Zur Klarstellung wird der angefochtene Beschluss wie folgt neu gefasst:
Auf Grund des Urteils der 3. Zivilkammer des LG Wuppertal vom 20.7.2011 sind von der Klägerin jeweils 1496,07 EUR an die Beklagten zu 1., 2. und 3. zu erstatten, und zwar nebst Zinsen i.H.v. fünf Prozentpunkten über dem Basiszinssatz für die Beklagte zu 3. seit dem 23.8., für die Beklagte zu 1. seit dem 30.8.2011 und für die Beklagte zu 2. seit dem 27.10.2011.
Das weiter gehende Kostenfestsetzungsgesuch der Beklagten zu 1. bis 3. wird zurückgewiesen.
Die Kosten des Beschwerdeverfahrens tragen die Beklagten zu 1. bis 3. Zu je 1/3.
Beschwerdewert: bis 2.500 EUR
Gründe
I. Die Klägerin hatte die beklagten Gesellschaften auf Zahlung von Vergütung aus einem angeblichen Dienstvertrag verklagt.
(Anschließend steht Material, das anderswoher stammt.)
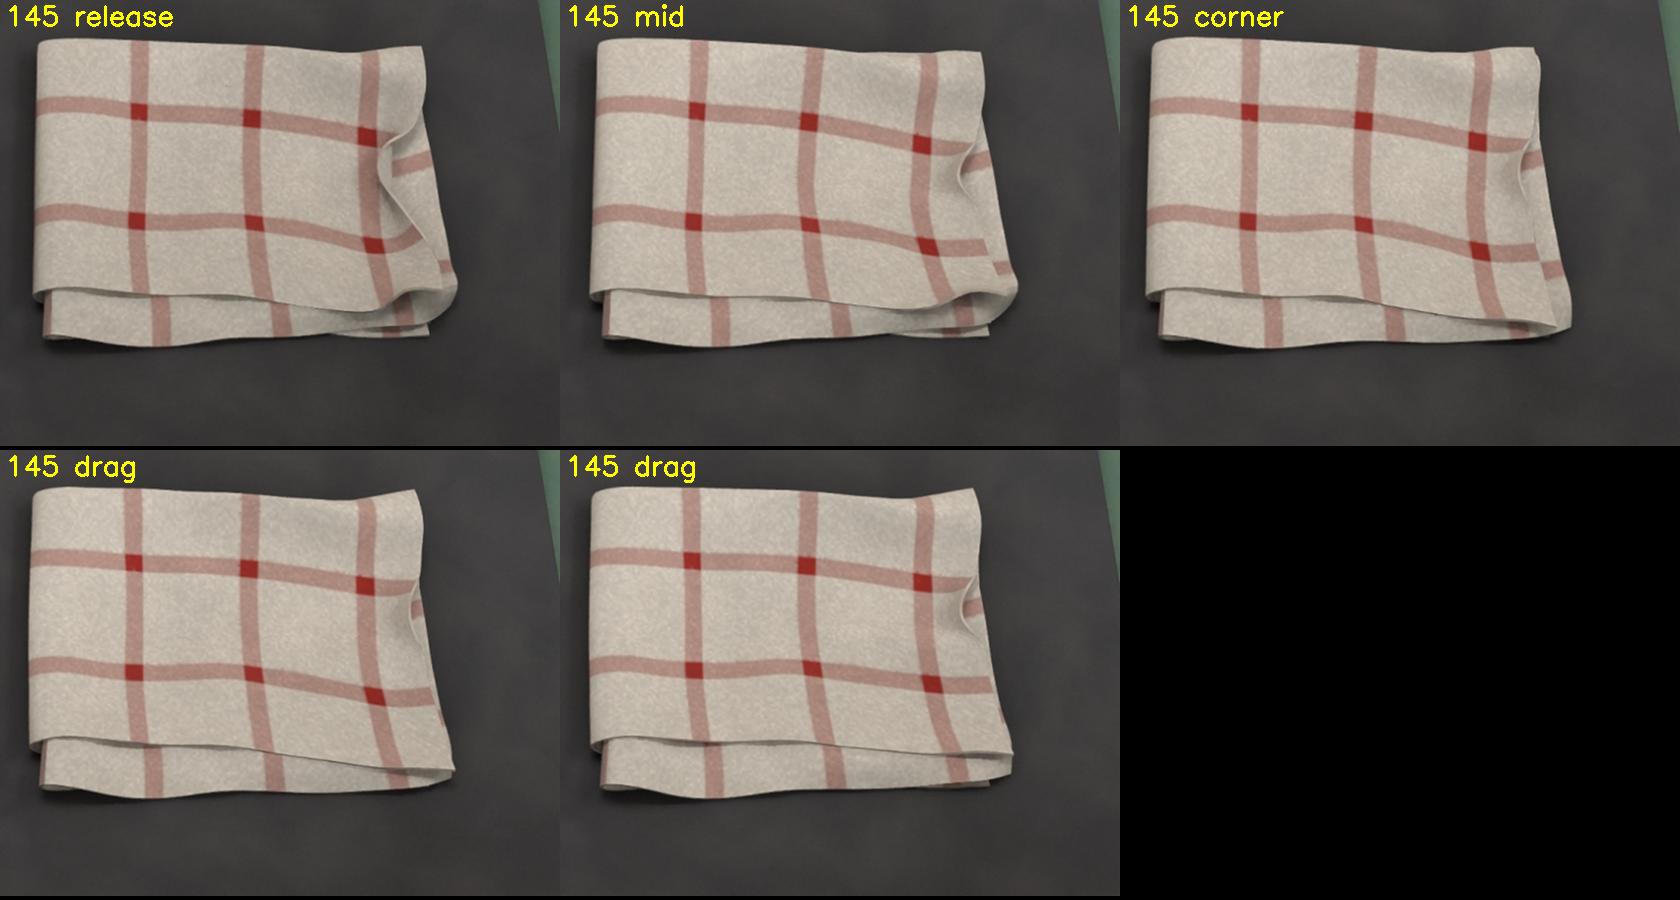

Sämtliche Beklagten residieren unter derselben Anschrift und wurden während des Rechtsstreits durch dieselbe Geschäftsführerin, A. F., vertreten. Die Beklagten hatten den Abschluss eines Dienstvertrages bestritten und behauptet, die Beschäftigung der Klägerin durch ihre Geschäftsführerin, mit der sie damals befreundet gewesen sei, sei ein bloßer Freundschaftsdienst gewesen. Die Beklagten haben sich in dem Rechtsstreit jeweils durch andere Rechtsanwälte vertreten lassen.
Durch rechtskräftiges Urteil vom 20.7.2011 hat das LG die Klage abgewiesen und der Klägerin die Kosten des Rechtsstreits auferlegt.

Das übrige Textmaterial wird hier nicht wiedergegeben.